She did not explain that the dim light suited her mood as she sat close under the white mantel, very still except that her hands closed nervously now and then upon the arms of the chair, and her face moved as the earth seems to quiver at times under the shadow of a passing cloud. Her eyes were always stealthily seeking the door, along the paths of dust — that cement of our common mortality that binds us together — as it gathered insolently in her very sight. She had lost her courage for work since this terrible suspense had caught and held her in its net.
“Kerosene ’s cheap,” said Mrs. Axtell, returning to her grievance; “that is, some cheap,” she added cautiously. “There ain’t no great need o’ settin’ in the dark.”
“I wish you ’d stop making such a guy of yourself, mother, ” said Myra, a little fretful under the nervous tension, and with some notion of applying a counter-irritant. “Little Barbara Lane asked me the other day when you were going by if you were Mother Goose. ”
Mrs. Axtell laughed. She was a grotesque study of a woman, small, and so spare that the joints showed like knots under the withered skin, her shoulders hidden by a black shawl that must have been gifted with immortality, it had outworn so many generations, and her head concealed within the depths of a great poke bonnet. She had found the bonnet in a chest in her garret, and was wearing it more in the interest of her gospel of economy than the economy itself. From under this awning her large eyes threw out a watchful, half-humorous light.
“Well,” she said, “I ain’t one to let good silk and the time spent in shirrin’ it go to waste on account of its not bein’ the fashion of this generation. I ’m makin’ myself a kind o’ trumpet call to this village, to warn ’em against extravagance.”
“That bonnet looks as much like a trumpet as anything, ” said Myra impatiently.
“Besides,” continued Mrs. Axtell, “I see they was so bent on talkin’ about Linda Brett I thought I might as well draw off a little attention on to myself. So I put on the bunnit — an’ it done it.”
“I should think it did,” said Myra irritably.

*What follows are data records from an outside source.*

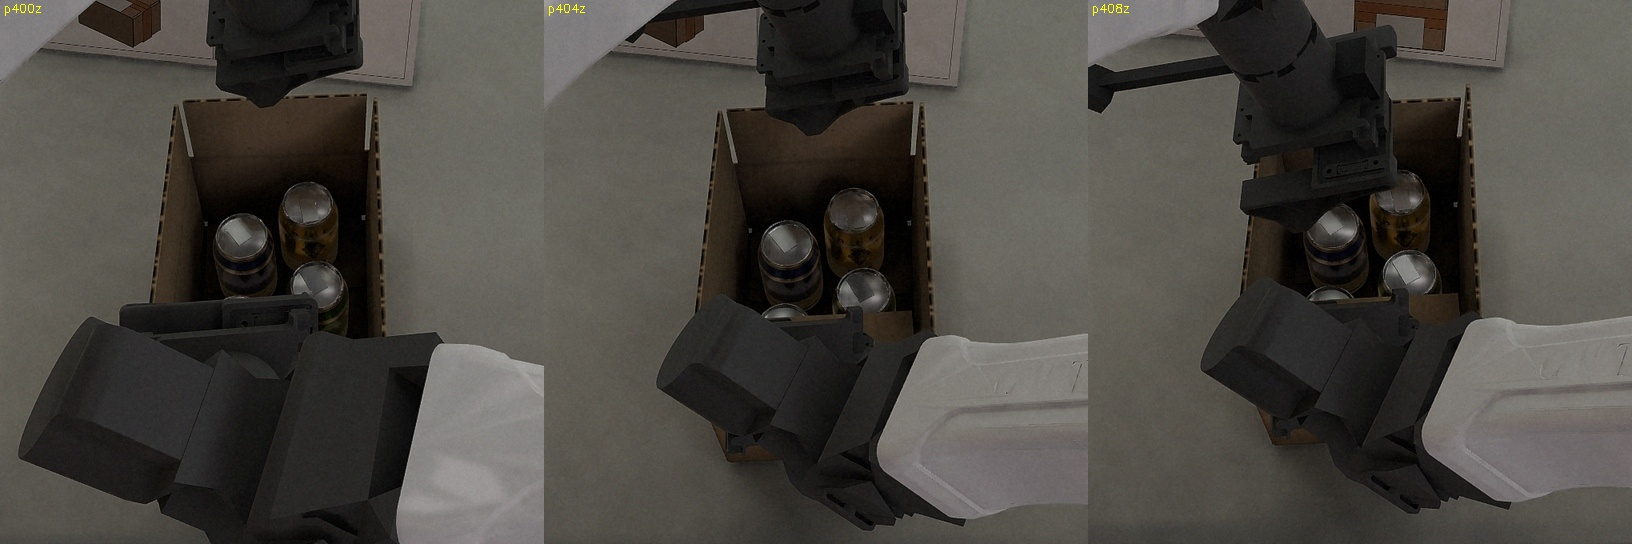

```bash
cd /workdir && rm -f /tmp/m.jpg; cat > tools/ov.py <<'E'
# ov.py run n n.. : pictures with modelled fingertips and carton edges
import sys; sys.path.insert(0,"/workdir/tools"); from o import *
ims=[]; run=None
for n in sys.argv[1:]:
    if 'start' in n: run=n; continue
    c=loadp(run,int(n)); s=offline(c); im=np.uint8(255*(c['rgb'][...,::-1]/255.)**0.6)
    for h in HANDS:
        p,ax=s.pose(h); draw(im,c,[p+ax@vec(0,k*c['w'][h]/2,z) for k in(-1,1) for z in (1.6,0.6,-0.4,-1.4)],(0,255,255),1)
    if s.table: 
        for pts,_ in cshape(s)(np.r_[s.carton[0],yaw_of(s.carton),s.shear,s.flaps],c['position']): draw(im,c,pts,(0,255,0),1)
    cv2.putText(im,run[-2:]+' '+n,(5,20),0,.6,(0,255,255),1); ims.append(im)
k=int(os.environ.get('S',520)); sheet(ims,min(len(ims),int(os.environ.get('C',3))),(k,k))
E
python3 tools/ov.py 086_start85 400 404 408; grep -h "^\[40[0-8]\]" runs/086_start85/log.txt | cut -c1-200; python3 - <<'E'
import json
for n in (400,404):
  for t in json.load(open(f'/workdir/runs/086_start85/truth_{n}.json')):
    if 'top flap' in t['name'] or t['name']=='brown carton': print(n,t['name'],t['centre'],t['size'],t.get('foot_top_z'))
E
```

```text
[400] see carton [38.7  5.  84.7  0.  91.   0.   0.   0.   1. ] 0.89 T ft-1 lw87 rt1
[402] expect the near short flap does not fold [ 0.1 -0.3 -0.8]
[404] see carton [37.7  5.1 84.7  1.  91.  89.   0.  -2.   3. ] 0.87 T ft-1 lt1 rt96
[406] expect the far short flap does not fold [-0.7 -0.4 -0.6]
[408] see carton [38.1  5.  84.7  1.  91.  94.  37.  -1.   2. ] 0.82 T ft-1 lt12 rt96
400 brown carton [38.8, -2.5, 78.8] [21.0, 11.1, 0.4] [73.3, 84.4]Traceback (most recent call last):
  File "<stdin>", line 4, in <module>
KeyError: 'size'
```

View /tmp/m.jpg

“What’s the matter, anyway?” asked Mrs. Axtell, when she had watched her daughter in silence for a few minutes. “You act as if you was afraid of something. You have n’t really got the light turned down for a ghost, have you ? ” she inquired facetiously. “I’ve always heard they was mighty poor company — especially a body’s own. Everybody has their own ghosts, they say, and they get quite a neat property in them when they ’re poor enough other ways. An’ they have to lay ’em one by one, here, or there, or somewhere, nobody knows. That ’s what your aunt Rebecca Chase used to say — an’ I guess she knew.” Mrs. Axtell’s statement that a thing was what her sister Rebecca said, and she guessed she knew, was to her as the seal of Solomon — and beyond it there was no appeal.
“Come, what is it? ” asked the mother. “You ’ve taken to worryin’ too much. There ’s no use tryin’ to regulate the sunset and the moonrise all the time; you’ve got to let things blunder along by themselves once in a while. That ’s what your aunt Rebecca said — an’ I guess she knew, ” she added softly, after a few minutes. Mrs. Axtell’s whole creed of conduct was made up of the proverbs and epigrams of her sister Rebecca. It was as if she had tried to throw her whole personality into the mould which her sister had fashioned.

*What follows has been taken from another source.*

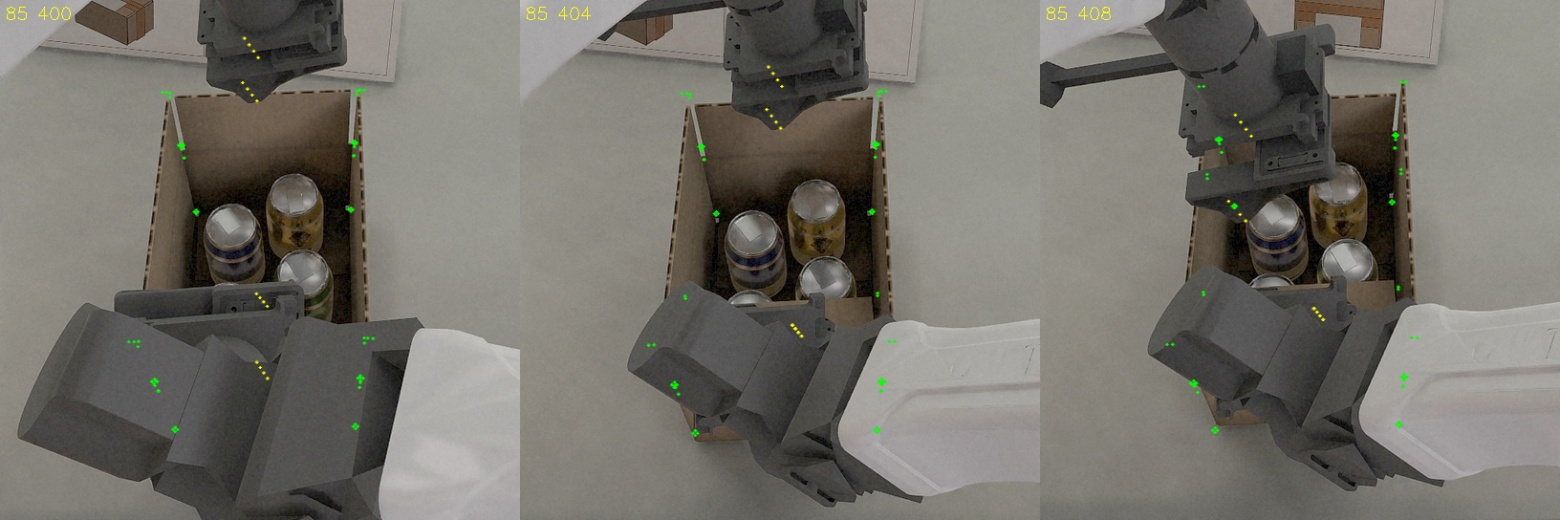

“Elsie been runnin’ away, or tellin’ a fib ? ” she inquired anxiously. Myra, the daughter to whom she had done maternal homage for so long, had been deposed at Elsie’s coming, and had sunk to the lower estate of being merely Elsie’s mother.
“Or would n’t say her prayers or somethin’ ? ”
“No, no,” said Myra desperately. “It ’s that old story — you know. I ’m afraid Glory ’s told him.”
“What story?” asked Mrs. Axtell blankly. “That about Elsie’s gettin’ into the brook and ” —
“No, no,” said Myra impatiently. “About myself. What makes you so slow, mother ? When I was a girl — don’t you remember? ”
“Oh! ” said Mrs. Axtell, as if a sudden light had dawned. “That! Why, I supposed you ’d forgot that long ago. ”
“I’ve never forgotten it a minute since Glory Ann said she ’d tell him.”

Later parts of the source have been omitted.